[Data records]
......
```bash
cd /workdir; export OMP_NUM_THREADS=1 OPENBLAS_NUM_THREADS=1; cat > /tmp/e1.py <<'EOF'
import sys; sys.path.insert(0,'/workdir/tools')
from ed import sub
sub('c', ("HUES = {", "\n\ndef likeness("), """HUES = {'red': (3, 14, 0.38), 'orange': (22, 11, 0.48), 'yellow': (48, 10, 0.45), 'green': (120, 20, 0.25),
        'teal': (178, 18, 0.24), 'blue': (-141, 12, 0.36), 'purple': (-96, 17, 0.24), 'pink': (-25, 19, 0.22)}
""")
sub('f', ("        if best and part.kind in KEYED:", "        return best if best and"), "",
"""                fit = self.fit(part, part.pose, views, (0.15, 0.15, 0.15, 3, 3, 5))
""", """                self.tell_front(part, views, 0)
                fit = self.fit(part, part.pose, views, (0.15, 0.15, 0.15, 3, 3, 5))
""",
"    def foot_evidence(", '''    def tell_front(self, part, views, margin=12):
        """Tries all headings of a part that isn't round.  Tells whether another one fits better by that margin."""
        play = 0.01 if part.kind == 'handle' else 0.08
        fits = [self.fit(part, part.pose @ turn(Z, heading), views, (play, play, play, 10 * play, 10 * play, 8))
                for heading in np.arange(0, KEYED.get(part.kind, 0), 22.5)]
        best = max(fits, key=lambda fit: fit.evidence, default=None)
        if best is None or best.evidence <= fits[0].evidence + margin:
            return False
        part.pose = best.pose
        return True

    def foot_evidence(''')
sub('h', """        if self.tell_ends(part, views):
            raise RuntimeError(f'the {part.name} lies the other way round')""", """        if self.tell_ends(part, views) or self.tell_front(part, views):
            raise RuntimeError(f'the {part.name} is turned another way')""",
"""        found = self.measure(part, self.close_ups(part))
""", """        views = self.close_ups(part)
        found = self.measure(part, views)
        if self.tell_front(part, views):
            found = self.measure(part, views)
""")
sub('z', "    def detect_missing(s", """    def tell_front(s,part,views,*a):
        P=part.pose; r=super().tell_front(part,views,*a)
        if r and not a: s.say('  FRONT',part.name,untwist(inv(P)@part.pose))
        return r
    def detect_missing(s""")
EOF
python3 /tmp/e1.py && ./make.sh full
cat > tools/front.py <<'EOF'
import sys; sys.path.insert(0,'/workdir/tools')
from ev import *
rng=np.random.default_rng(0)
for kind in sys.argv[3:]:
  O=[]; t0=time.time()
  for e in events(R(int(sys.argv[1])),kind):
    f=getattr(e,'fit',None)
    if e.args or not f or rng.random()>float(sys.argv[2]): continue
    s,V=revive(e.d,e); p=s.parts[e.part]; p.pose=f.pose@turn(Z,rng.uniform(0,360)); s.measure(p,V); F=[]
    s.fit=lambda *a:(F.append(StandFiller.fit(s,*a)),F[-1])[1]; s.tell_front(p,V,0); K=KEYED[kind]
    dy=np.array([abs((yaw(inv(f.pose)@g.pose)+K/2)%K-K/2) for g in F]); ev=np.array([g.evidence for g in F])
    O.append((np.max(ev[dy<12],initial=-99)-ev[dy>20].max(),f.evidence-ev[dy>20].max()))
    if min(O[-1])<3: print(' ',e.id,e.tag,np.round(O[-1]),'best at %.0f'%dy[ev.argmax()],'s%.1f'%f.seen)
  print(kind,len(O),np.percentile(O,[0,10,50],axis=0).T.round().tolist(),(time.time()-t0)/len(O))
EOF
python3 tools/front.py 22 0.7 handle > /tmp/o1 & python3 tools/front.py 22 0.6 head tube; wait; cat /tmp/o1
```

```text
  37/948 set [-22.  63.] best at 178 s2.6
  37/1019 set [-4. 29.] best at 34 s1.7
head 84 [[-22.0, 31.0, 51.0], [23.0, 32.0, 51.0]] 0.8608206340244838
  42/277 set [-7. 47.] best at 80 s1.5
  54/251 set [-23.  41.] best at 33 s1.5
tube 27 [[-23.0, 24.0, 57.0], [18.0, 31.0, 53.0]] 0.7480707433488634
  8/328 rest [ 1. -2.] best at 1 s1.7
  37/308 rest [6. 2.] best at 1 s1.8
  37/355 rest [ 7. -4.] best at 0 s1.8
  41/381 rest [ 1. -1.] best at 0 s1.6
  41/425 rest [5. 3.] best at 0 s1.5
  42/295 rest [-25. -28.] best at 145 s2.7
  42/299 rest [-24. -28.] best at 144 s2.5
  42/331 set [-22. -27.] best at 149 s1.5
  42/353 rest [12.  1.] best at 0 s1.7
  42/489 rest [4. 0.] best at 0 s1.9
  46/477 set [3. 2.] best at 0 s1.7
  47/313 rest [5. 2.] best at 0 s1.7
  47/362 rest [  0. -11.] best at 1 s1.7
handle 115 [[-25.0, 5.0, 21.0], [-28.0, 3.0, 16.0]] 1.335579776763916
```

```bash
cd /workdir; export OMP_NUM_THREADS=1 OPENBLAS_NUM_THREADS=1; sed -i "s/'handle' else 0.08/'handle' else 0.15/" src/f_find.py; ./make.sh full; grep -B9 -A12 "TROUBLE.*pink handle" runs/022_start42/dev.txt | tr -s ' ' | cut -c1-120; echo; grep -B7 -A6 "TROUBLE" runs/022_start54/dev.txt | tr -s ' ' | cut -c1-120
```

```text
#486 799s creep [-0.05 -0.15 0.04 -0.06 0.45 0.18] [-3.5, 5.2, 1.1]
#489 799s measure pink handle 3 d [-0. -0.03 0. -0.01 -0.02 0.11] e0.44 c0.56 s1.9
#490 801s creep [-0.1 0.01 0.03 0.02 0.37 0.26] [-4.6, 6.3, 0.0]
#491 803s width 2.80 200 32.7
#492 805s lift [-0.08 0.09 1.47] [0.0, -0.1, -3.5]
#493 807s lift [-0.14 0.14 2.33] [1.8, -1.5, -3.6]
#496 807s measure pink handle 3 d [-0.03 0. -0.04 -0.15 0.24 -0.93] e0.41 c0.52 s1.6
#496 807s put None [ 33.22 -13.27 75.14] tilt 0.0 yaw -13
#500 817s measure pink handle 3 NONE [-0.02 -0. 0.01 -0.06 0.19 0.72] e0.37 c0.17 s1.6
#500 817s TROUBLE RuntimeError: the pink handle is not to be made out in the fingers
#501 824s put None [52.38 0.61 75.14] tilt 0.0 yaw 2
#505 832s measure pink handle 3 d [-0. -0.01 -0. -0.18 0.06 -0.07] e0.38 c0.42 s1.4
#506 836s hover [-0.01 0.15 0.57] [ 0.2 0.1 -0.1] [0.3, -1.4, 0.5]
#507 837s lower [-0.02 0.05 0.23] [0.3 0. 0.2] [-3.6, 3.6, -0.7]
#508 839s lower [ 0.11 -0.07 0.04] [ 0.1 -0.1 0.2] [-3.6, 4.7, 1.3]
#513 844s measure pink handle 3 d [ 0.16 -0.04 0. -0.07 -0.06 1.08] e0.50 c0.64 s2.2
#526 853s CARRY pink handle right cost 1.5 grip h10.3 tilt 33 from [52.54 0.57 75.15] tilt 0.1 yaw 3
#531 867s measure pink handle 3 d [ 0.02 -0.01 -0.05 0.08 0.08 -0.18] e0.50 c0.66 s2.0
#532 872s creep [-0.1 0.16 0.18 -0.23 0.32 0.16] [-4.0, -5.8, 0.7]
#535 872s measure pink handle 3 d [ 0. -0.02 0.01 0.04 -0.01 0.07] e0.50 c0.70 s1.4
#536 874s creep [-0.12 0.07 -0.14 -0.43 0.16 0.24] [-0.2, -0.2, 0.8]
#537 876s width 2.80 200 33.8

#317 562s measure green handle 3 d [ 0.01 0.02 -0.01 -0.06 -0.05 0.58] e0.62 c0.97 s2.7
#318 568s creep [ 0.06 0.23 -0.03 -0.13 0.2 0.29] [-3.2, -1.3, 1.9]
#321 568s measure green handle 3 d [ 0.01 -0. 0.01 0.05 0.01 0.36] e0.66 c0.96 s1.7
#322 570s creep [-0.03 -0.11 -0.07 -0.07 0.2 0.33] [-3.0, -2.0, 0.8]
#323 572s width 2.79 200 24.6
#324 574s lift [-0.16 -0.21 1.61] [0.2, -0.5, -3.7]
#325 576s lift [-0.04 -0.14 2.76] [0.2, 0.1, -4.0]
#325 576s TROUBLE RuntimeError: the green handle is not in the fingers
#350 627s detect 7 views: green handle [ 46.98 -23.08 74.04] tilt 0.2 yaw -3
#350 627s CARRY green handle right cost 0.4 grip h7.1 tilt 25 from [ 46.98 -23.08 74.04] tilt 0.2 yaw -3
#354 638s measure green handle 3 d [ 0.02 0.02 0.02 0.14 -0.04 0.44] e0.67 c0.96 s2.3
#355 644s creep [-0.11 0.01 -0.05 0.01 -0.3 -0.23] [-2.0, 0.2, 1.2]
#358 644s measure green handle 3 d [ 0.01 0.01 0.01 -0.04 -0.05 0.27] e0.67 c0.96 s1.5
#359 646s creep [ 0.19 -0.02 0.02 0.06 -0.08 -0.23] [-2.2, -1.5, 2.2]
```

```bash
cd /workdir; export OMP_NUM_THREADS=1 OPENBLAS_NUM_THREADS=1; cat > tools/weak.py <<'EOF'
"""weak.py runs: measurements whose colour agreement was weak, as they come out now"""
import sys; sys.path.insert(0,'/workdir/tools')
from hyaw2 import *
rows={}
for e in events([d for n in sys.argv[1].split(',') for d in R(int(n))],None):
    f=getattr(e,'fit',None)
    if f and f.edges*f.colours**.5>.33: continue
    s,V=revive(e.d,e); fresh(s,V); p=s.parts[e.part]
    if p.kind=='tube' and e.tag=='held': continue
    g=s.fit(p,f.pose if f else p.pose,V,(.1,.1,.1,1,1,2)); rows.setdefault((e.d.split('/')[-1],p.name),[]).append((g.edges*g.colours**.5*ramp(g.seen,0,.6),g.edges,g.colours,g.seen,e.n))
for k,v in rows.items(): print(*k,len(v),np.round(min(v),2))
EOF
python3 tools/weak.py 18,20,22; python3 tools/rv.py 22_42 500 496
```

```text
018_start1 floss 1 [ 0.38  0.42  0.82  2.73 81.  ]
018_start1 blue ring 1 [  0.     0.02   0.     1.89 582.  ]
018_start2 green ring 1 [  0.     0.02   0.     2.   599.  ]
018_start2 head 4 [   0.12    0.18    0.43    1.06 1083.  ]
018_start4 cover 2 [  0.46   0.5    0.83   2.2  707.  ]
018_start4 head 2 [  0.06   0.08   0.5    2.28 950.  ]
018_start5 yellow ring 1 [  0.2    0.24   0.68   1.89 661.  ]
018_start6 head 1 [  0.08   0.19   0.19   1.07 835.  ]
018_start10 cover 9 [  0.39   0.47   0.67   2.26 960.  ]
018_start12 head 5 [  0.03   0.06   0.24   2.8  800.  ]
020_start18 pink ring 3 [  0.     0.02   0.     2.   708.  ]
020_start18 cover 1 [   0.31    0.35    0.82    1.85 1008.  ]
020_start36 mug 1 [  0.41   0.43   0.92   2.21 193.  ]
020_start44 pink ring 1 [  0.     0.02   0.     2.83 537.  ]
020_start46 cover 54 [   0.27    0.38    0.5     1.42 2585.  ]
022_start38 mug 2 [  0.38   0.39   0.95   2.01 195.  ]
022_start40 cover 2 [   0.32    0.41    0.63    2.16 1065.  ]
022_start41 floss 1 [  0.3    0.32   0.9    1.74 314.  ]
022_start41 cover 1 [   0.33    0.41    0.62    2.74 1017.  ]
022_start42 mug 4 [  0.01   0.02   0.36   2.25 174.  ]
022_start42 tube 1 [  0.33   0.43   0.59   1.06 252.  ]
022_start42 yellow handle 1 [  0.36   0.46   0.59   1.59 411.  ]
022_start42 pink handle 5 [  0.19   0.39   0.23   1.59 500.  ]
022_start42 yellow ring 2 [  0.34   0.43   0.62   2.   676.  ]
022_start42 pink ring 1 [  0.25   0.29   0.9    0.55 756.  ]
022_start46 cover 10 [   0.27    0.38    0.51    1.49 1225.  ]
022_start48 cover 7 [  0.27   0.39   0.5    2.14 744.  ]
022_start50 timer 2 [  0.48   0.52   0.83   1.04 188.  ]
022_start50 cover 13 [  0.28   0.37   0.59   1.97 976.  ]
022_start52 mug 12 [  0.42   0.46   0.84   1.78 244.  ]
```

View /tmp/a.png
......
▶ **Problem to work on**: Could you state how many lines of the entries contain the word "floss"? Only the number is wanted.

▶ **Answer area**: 2